Als u meer dan 25 procent belang heeft in een BV, dan moet u zich binnenkort registreren als Ultimate Beneficial Owner (UBO) in het UBO-register. Het register is een middel van de EU-antiwitwasrichtlijn om met meer transparantie strijd te voeren tegen belastingontduiking, terrorisme financiering en witwaspraktijken. In de publicatie Op zoek naar de balans tussen transparantie en privacy, kijkt PwC naar de impact van het UBO-register op vermogende families en familiebedrijven.
De introductie van het UBO-register kan volgens PwC nadelige gevolgen hebben voor uw privacy als eigenaar van een familiebedrijf.
Wat betekent dit voor u als familiebedrijf?
Van de uiteindelijke eigenaren van familiebedrijven moeten naam, geboortedatum, nationaliteit en het procentuele belang worden vastgelegd in een register.
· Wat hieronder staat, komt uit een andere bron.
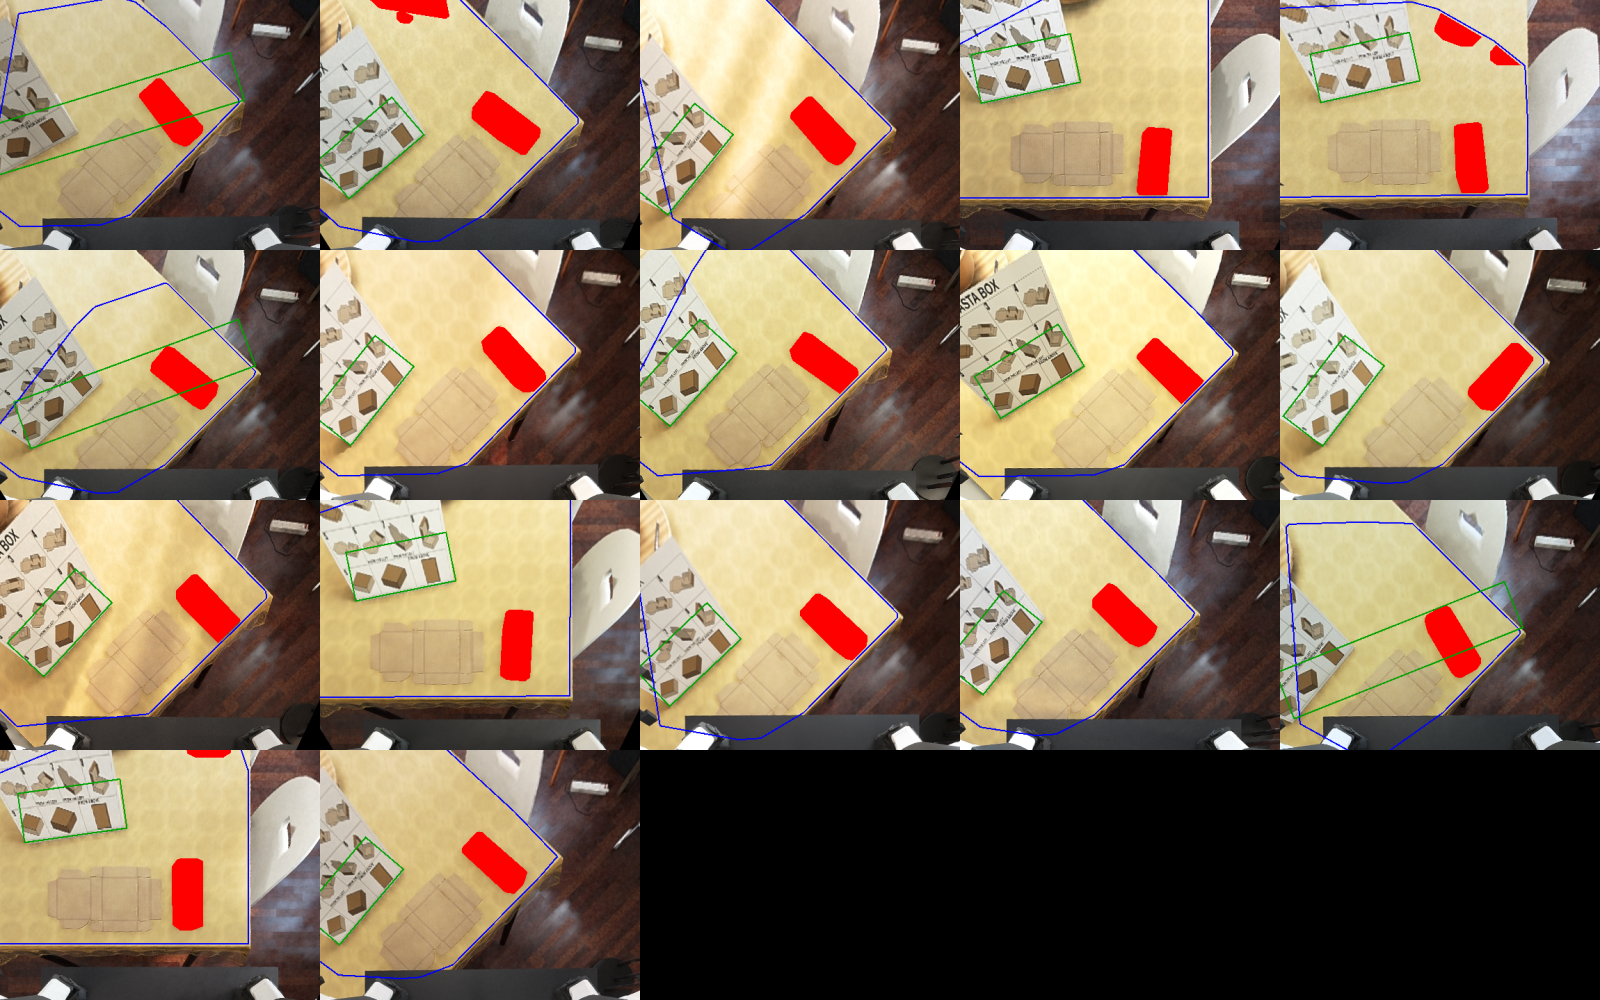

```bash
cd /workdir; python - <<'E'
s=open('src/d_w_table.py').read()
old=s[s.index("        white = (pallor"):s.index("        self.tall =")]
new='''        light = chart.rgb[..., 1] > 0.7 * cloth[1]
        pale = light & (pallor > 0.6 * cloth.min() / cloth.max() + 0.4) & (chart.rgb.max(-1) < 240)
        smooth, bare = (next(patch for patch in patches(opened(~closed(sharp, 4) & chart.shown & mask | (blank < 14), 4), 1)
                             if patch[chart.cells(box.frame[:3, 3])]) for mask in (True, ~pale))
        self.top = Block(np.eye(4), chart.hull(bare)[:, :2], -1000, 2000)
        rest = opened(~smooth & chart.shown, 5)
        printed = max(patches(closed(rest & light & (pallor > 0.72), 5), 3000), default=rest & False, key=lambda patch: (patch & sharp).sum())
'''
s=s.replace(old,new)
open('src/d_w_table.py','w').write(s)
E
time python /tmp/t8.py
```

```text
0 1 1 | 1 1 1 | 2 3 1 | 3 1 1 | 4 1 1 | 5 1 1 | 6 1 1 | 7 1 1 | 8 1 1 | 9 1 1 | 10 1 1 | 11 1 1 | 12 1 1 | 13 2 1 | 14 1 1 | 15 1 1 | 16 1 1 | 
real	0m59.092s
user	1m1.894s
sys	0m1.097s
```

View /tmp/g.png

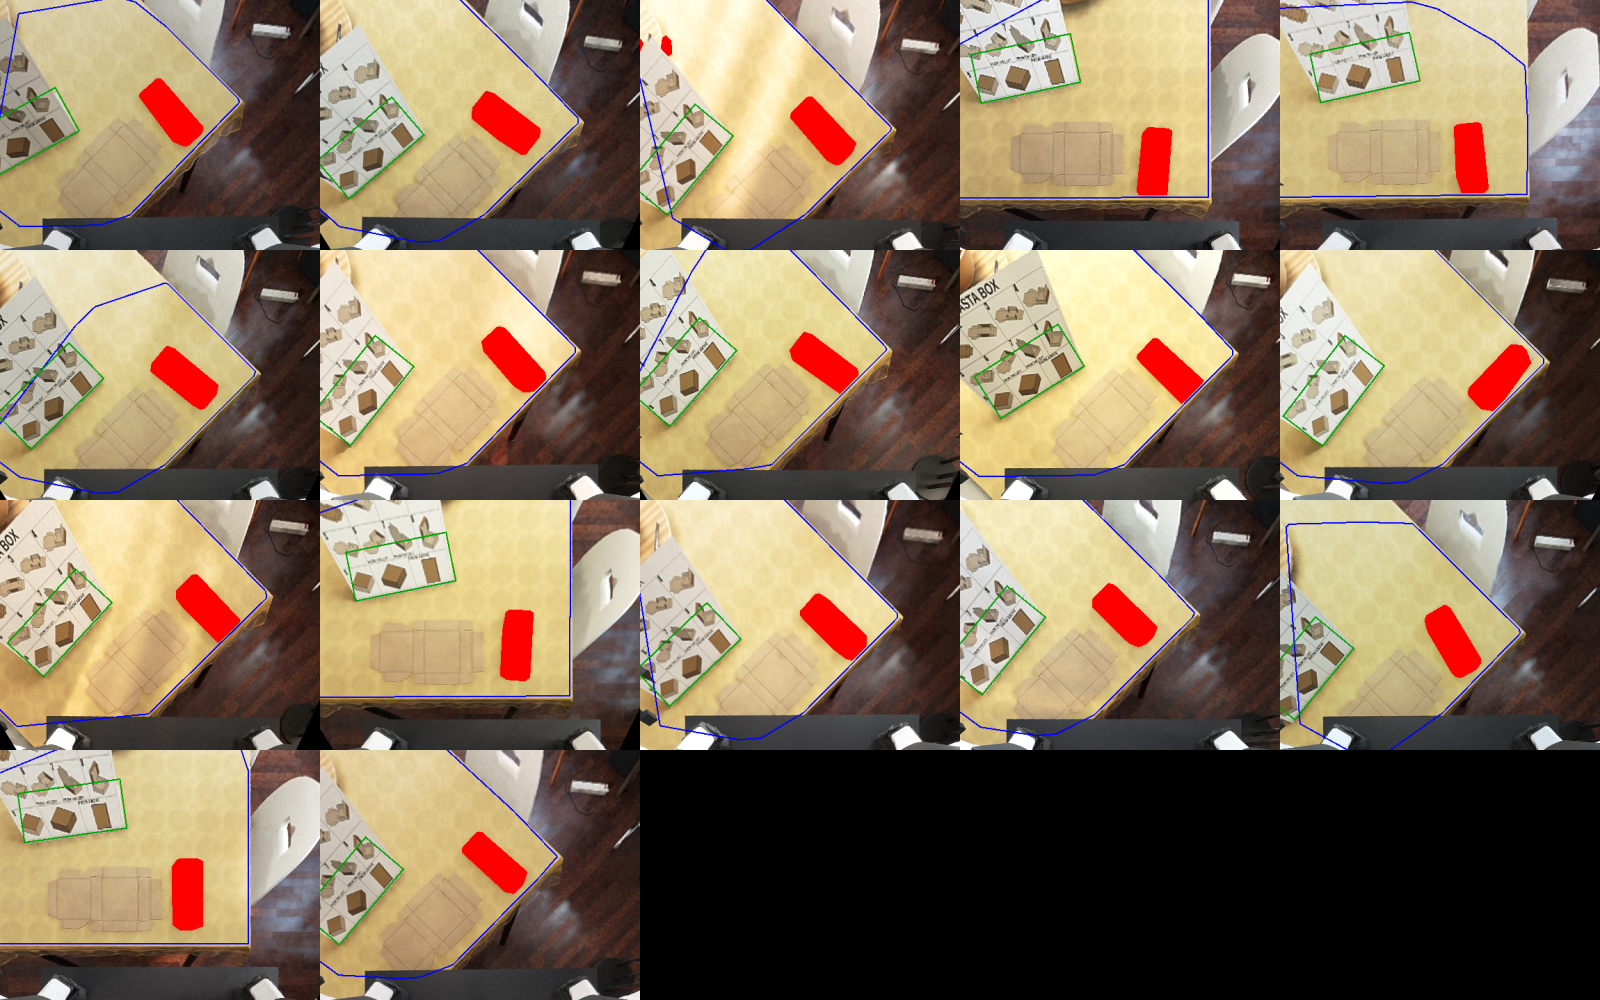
Registratie wordt verplicht voor UBO’s met een belang van meer dan 25 procent in een personenvennootschap (zoals een VOF) of een rechtspersoon (BV of NV).
Het register is bedoeld voor banken, notarissen en opsporingsdiensten die gegevens moeten controleren. Maar ook particulieren kunnen toegang tot het register krijgen wanneer zij daar een ‘legitiem belang’ bij hebben, zoals bij een vermoeden van witwassen, fraude of financiering van terrorisme. De exacte invulling van wat een legitiem belang inhoudt, is overgelaten aan de EU-lidstaten. Die hebben tot 27 juni 2017 om het UBO-register in te voeren.
Transparantie en recht op privacy
Het doel van deze richtlijn is om – door middel van transparantie – belastingontduiking, witwaspraktijken en terrorismefinanciering aan te pakken. Een te steunen doel, maar de vraag rijst of het UBO-register, zoals voorgeschreven in de richtlijn, het juiste middel is om dit doel te bereiken. Komt het recht op privacy door het UBO-register niet te zeer in de knel? En is er dan een risico dat het register averechts werkt?
In het rapport roept PwC op om deze belangen goed af te wegen en daar een balans in te vinden bij de vormgeving van het UBO-register.

Het vervolg
De EU-witwasrichtlijn geeft dus alleen het kader waar het UBO-register aan moet voldoen. De EU-lidstaten hebben ruimte om te bepalen hoe het uiteindelijk wordt vormgegeven. Nederland heeft aangegeven dat zij van plan is om de volledige termijn tot 27 juni 2017 te benutten voor de invoering.